The other camp calls it a natural formation.
Psychologist-turned-explorer Dr. Greg Little, along with archaeologist William Donato, has executed multiple documented dives at the site.
Donato explained via email to The Epoch Times that the row of stones form a breakwater, built to protect a prehistoric settlement from the impact of waves. During their dives, Donato and Little found the structure to be multi-tiered and to include prop stones they say must have been placed there by humans.
They added that they found anchor stones with rope holes carved into them and at least one stone, later analyzed at the University of Colorado, found to have tool marks, deliberate shaping, functional wear, and erosion features similar to steps.

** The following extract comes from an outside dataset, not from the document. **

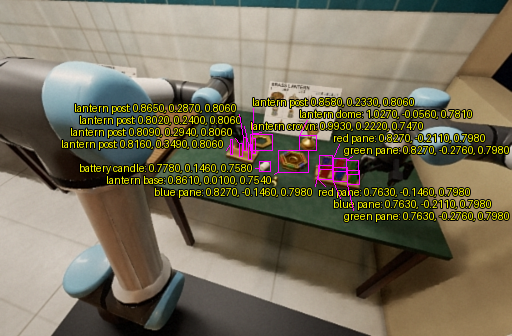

Little wrote in a 2005 paper that neutron activation analysis compared nearby shore stones to the Bimini Wall stones, revealing that the wall stones had fewer trace elements, suggesting they were formed elsewhere and transported to that location.
Dr. Eugene Shinn, a retired geologist, who worked for the U.S. Geological Survey for 30 years, says Bimini Road is made up of “beachrock”—where the local climate causes sand and other material on shore to cement into rock relatively quickly—which was covered by water as sea levels rose.